Suspect comfort:
Sometimes for amusement I write fiction.  Nobody thinks I’m much good at it, but I enjoy the process, laborious though it is.  So last night I saw a Time-Life Book Mysteries of the Universe, and I thought there might be some plot material in it. 

Let me be clear.  I am no skeptic when it comes to things spooky; I am a convinced non-believer.  I have evidence nobody else has.  It’s my work, most of which appears on this site.  The issue of kinship and fertility is of such momentous importance and such enormous emotional charge that if there were any effective supernatural or extra-terrestrial mechanism in the world it could hardly be indifferent.  It would take no effort for such a thing either to stop me or help me.  Neither has happened.  Sometimes material has come to hand that has been most helpful, but everything I see is also seen by vast numbers of others without evident impact; it wasn’t directed at me.

Still, writing fiction is just for fun so I read it.  I would not discourage you from doing so.  It’s a diverting enough read.  At first I was about to toss it aside.  The cases always began with something with a potentially spooky explanation only for that to be debunked.  It seemed to me that the whole point was to say, “There’s nothing out there that we don’t understand.”  Ah, but if this is true, why do I regularly read scientific reports that this mystery or that has at least been explained away?  They never seem to say, “And this was the last mystery.”

But I continued and indeed as the pages turn the writer(s?) become a bit more relaxed and start to have more fun with it.  Initially it seemed to be part of a general pattern of reassurance, which when it proves false is far from reassuring. 

For instance there was once a picture that many fancied showed a huge face carved into the Martian landscape.  Sure.  Maybe it was and maybe not.  But when they went and got a high resolution image of it there was nothing odd, just rocky terrain.  But I am a professional at interpreting images so I looked twice.  For one thing, it was obvious that the image had been doctored with a computer in such way as to suppress information that could relate to a face-like carving.  Things on that scale had been suppressed and only the fine detail showed.  Even obvious craters with crystal clear margins looked very flat.  For a second thing, the picture was published upside down.  They didn’t put their best talent on it, did they?  I’m a disbeliever, but somebody up there is too worried to play it straight with us.

Ebola infection is in the news.  It’s most tragic.  There was an article that listed ten viral infections that are scarier.  That shouldn’t have taken much effort.  Reach for a copy of Dr.
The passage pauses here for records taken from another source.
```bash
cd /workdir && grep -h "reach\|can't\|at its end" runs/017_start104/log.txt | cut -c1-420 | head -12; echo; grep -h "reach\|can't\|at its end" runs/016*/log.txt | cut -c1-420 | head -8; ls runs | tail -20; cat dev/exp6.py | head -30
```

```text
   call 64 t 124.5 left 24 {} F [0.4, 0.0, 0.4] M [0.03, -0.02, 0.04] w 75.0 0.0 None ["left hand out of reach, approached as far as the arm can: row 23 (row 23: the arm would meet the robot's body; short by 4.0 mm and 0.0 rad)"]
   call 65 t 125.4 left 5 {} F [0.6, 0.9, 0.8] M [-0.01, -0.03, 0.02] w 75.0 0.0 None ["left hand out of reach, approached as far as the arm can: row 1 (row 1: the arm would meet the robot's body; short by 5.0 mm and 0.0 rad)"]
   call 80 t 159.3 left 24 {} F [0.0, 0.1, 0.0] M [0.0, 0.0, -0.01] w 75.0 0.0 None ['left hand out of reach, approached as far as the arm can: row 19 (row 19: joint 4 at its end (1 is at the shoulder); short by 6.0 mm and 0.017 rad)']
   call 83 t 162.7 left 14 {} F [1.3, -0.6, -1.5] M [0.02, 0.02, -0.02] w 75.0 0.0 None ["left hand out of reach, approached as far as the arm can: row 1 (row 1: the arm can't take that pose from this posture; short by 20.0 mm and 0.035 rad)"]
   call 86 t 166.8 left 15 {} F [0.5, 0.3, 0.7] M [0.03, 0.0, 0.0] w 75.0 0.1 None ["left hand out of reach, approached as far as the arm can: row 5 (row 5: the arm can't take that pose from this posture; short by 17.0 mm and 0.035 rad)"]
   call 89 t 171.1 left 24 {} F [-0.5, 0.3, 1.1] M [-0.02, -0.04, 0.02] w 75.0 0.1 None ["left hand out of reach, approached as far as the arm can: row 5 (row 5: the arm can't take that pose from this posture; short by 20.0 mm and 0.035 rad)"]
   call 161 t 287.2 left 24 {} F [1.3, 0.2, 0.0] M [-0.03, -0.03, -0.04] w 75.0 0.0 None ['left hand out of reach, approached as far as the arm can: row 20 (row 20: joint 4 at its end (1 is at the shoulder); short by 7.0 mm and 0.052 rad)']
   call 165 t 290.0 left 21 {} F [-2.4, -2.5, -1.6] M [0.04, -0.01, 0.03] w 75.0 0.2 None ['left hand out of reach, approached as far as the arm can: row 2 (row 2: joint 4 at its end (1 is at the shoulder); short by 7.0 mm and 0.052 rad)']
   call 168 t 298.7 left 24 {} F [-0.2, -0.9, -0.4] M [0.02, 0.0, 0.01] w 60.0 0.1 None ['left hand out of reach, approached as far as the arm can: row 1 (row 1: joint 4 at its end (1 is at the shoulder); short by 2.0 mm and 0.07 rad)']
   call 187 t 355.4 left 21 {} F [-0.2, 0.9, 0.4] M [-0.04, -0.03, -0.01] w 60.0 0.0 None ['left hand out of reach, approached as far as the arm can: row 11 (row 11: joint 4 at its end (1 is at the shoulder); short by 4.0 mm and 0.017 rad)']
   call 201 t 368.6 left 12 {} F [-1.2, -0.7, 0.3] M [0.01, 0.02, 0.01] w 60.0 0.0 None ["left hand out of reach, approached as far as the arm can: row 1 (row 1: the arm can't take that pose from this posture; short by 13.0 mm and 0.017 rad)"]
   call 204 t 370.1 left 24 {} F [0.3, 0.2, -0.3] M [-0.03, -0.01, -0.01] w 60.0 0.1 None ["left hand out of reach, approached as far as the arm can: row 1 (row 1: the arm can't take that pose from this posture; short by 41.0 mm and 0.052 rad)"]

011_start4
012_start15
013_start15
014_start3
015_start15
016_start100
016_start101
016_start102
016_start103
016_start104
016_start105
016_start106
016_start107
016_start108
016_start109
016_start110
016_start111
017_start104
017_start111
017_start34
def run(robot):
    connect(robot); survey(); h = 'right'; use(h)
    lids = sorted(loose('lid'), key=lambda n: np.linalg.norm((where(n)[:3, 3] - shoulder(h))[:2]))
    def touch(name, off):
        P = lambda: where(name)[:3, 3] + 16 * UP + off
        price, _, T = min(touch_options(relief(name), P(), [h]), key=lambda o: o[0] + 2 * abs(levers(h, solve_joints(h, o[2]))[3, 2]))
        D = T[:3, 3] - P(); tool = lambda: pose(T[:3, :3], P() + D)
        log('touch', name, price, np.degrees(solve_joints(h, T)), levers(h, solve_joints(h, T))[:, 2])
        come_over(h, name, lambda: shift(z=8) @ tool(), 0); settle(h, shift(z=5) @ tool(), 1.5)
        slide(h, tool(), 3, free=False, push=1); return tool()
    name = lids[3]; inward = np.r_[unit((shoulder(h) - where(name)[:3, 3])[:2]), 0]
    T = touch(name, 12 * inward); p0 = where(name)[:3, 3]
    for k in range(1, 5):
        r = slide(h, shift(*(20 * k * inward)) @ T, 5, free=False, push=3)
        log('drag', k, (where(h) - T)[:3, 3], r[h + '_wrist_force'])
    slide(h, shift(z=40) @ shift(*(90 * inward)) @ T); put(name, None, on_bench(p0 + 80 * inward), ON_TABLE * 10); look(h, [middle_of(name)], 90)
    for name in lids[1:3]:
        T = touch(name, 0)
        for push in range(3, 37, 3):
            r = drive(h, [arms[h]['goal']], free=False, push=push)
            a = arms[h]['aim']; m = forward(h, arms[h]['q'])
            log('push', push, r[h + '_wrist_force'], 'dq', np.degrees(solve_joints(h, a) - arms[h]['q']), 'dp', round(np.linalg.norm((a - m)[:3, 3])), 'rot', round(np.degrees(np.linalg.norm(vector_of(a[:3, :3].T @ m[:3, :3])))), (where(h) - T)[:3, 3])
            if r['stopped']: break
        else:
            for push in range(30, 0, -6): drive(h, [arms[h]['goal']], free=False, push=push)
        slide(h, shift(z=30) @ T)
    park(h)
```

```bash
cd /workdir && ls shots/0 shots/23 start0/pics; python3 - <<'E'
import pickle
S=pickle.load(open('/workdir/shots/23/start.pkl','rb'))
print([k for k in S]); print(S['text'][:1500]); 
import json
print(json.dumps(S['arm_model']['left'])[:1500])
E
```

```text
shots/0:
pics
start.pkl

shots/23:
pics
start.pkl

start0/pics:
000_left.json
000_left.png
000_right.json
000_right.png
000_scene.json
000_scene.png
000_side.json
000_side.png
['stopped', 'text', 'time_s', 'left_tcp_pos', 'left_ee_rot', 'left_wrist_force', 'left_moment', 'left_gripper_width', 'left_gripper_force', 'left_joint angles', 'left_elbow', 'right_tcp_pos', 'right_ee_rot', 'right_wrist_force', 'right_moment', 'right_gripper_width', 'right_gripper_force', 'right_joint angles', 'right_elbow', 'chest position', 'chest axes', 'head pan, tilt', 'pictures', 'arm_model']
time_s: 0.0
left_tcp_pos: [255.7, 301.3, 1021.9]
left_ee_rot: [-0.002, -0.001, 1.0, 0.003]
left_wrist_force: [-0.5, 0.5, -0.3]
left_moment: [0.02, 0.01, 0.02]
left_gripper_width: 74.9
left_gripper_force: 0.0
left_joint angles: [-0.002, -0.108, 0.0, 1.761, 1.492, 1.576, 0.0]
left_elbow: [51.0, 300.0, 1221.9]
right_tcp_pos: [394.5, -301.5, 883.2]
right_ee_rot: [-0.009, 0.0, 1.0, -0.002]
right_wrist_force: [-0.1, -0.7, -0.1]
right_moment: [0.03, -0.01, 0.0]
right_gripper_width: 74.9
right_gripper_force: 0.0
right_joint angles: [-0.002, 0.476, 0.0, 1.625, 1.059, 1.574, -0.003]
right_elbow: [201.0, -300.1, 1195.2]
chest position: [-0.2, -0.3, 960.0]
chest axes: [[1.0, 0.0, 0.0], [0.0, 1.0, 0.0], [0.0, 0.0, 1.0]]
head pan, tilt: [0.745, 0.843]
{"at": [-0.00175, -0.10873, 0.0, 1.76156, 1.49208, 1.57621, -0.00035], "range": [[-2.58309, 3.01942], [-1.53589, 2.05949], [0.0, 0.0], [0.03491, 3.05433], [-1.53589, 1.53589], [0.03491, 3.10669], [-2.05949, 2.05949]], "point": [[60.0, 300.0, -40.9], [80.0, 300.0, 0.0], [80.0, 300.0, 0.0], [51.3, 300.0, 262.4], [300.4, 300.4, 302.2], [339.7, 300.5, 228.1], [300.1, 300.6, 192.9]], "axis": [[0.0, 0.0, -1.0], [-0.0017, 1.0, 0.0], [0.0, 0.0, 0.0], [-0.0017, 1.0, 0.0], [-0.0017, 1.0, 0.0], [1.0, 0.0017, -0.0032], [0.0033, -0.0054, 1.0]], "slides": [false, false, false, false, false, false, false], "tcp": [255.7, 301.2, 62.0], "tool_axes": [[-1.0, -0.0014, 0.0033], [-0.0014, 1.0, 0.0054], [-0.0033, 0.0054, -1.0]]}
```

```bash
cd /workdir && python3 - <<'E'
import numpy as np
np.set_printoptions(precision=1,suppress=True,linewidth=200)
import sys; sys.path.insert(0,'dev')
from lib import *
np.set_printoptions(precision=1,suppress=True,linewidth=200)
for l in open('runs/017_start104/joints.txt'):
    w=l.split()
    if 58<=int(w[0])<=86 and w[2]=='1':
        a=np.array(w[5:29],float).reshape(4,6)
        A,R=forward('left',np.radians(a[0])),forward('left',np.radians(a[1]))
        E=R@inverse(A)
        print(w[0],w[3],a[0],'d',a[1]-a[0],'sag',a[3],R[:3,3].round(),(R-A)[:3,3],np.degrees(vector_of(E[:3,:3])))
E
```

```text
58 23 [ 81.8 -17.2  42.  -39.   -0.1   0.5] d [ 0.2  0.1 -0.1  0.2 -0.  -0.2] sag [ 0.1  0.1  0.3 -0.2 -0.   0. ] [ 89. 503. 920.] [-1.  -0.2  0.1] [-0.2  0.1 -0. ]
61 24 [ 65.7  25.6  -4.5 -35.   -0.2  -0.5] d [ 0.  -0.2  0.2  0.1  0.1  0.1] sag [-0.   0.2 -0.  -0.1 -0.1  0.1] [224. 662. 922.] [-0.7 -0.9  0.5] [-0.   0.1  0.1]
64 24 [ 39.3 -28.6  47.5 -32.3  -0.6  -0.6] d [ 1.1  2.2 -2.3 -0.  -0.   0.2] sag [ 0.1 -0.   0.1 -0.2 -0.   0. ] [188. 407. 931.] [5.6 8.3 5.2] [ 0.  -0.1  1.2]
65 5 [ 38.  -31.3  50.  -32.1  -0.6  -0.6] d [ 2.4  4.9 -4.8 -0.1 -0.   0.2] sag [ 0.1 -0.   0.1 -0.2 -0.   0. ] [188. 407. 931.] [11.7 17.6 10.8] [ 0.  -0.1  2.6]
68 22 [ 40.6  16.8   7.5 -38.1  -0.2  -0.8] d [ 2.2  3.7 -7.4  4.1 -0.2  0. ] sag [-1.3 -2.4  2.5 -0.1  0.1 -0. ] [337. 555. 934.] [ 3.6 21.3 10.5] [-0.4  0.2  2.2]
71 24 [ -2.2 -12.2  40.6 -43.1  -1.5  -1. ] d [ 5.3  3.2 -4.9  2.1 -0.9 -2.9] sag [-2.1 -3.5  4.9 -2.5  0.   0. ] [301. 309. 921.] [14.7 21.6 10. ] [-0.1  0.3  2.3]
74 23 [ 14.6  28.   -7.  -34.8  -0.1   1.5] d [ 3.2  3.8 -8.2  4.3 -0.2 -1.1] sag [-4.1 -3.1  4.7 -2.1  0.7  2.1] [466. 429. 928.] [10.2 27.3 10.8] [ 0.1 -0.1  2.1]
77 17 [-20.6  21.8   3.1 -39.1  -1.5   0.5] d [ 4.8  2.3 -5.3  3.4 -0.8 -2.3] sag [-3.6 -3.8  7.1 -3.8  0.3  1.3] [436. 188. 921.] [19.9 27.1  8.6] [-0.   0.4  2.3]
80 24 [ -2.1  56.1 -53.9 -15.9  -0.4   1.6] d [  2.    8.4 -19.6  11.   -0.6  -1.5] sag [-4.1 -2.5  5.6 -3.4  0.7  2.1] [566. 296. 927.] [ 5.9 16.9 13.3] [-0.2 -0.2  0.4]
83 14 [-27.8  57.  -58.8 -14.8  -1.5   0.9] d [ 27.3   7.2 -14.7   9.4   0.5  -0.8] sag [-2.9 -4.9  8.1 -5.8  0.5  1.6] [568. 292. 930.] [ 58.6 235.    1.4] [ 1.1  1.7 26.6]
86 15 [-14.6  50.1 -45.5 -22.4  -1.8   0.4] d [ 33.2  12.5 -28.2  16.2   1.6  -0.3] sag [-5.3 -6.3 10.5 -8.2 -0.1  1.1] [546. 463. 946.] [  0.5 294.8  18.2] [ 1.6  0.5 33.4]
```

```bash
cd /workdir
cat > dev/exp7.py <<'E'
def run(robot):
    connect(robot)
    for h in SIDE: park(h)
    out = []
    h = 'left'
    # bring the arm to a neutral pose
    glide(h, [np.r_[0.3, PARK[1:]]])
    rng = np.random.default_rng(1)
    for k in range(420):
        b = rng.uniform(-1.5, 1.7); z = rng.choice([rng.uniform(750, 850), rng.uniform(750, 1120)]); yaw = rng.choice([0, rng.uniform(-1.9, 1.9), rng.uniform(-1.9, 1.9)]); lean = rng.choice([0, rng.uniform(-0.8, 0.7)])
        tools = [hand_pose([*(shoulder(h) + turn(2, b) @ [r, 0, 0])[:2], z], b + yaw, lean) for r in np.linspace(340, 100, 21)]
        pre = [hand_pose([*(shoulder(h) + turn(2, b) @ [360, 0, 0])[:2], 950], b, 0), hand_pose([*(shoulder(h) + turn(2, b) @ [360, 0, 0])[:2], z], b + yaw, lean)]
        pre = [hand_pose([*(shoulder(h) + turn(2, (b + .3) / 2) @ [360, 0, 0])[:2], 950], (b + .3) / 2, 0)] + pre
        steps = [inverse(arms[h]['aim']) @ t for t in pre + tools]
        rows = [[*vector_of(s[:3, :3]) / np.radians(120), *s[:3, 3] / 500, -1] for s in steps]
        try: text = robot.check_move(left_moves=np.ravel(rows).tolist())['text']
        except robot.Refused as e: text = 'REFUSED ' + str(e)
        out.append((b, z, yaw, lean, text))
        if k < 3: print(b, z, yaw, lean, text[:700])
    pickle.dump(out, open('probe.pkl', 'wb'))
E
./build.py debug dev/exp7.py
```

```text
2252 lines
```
Dan Onion’s handbook of internal medicine.  It’s all right there.  There are lots of things that kill more people than does Ebola. 

On the other hand, I understand that now there is a part of the city of Monrovia that is on lockdown quarantine.  50,000 people are being held at gunpoint.  Sound’s to me like somebody’s scared.  But they tell us not to be scared. 

And of course the biggie is demographic.  There is a federally funded web site, General Social Survey, I once played with.  They would ask a lot of people a lot of questions so you could do things like ask whether people who went to church regularly had more children.  (I didn’t ask.)  And the data base would summon the numbers, crunch them and give you the answer.

Massively cool, eh?  And one of the questions was, “How many of your grandparents were born in the US?”  That would be invaluable for scoping out how the generation that fought WW II was doing in terms of reproductive success.  And it would tell you a bit about how immigrants compared.  Of course you’d want to follow it for many years in order to get a trend.  The question was pulled after two years.  Somebody doesn’t want us to ask that question. 

So, my friends, and you are my friends, don’t look to the public forum to do your thinking for you.  After all, I take it that all of you are intelligent and have the hope for the welfare of every living human in your hearts.  If not, please drop me a line and elaborate.  It’s the dull mean spirited ones that have to be reached eventually.  I know nothing about what motivates them.  Nor do I know what motivates you, oh best of the best.  I would be happy to hear from you, too.